A sharp break in properties occurs between boron and carbon, and there is less of a discontinuity between Groups IIIA and IVA in later periods of the table. Carbon is a nonmetal with exactly the same number of outer electrons and orbitals, which facilitates the formation of the maximum number of bonds to other atoms. We will discuss carbon compounds in greater detail in Chapters 18-21. Silicon is more metallic than carbon, and we have compared carbonates and silicates in previous chapters. Germanium lies on the borderline between nonmetals and metals, and tin and lead both are metals.

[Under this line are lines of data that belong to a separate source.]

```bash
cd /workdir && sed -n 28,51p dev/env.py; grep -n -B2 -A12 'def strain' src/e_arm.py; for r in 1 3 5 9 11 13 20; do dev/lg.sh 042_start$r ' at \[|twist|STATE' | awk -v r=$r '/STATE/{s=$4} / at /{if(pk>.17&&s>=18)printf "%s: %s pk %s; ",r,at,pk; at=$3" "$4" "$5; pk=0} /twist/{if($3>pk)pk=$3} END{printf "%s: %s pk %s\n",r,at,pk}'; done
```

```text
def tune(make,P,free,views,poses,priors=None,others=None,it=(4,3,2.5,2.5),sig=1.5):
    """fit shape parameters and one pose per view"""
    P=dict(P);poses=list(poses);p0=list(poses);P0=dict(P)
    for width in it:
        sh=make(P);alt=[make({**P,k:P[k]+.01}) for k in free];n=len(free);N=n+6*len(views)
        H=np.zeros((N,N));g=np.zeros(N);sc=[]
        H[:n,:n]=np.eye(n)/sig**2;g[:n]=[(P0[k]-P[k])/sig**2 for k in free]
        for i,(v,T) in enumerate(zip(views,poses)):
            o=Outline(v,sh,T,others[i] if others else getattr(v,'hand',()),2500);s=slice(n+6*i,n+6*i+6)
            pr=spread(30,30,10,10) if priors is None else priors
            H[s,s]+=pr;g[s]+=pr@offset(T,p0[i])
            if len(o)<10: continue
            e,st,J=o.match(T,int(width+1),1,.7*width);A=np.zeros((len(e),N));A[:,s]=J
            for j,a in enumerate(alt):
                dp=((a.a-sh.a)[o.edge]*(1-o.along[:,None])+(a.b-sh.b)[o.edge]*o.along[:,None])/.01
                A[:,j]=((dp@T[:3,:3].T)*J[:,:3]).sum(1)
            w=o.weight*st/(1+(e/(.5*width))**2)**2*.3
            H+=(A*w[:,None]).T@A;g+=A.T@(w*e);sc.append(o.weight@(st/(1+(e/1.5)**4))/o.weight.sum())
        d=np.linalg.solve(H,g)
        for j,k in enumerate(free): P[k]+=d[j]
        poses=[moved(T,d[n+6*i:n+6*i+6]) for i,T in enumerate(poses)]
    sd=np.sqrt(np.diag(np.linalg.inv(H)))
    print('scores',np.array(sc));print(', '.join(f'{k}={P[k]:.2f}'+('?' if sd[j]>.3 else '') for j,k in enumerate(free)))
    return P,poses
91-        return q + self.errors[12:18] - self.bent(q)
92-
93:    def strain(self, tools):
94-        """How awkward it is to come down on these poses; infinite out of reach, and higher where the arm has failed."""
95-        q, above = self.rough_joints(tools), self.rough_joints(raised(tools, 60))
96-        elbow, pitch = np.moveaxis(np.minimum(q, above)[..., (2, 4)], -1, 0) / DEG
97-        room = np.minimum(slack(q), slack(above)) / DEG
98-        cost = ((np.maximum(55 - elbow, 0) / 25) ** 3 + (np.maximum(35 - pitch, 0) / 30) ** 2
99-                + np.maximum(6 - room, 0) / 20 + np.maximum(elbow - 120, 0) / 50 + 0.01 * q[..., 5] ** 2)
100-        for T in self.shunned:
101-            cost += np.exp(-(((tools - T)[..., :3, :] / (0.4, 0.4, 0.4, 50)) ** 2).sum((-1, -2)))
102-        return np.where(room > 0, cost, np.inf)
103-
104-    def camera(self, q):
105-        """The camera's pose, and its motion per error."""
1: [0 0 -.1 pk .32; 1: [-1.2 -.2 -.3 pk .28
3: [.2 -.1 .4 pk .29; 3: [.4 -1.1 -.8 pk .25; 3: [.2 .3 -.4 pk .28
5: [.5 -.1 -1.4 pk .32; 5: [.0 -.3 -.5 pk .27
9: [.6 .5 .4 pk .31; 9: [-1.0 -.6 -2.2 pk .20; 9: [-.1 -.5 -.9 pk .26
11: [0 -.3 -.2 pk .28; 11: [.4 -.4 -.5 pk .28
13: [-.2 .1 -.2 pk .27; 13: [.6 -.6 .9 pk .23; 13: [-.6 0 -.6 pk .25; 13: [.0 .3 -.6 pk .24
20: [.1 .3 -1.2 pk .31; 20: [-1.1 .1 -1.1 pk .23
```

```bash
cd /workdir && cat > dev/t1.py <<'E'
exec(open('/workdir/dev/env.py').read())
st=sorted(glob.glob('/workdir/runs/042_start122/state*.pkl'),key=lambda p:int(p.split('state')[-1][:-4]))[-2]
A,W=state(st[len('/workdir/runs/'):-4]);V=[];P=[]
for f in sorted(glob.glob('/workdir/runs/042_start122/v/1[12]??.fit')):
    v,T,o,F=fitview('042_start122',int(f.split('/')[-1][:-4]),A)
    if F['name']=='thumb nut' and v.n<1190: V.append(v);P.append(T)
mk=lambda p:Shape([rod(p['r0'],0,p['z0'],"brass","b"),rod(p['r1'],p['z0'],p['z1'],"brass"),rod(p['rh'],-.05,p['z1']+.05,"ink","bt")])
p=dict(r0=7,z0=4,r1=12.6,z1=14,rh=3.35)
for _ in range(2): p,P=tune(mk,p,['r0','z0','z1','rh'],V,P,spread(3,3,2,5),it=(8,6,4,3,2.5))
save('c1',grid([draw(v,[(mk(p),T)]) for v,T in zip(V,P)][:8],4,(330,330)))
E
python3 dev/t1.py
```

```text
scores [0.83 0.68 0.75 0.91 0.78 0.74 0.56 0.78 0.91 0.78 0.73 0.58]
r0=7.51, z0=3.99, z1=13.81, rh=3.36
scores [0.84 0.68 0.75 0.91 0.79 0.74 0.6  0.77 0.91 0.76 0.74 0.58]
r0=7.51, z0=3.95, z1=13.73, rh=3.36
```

All of the Group IVA elements have common oxidation states of +2 and +4, which represent either the loss or sharing of half or all of their outer electrons. When the metals at the bottom of the group lose electrons, they favor losing only two of them to form the +2 state, whereas the nonmetals at the top, which only share electrons, more commonly occur in the +4 oxidation state.

About 21% of the atoms in the crust of the Earth are silicon; carbon accounts for 0.03%; and less than one atom per million is germanium, tin, or lead. The relative proportions for C and Si are reversed in a living organism: 11% of the body weight typically is C, and Si and Sn are needed in trace amounts; Ge and Ph are of no use. Lead, like most of the other heavy metals, is toxic.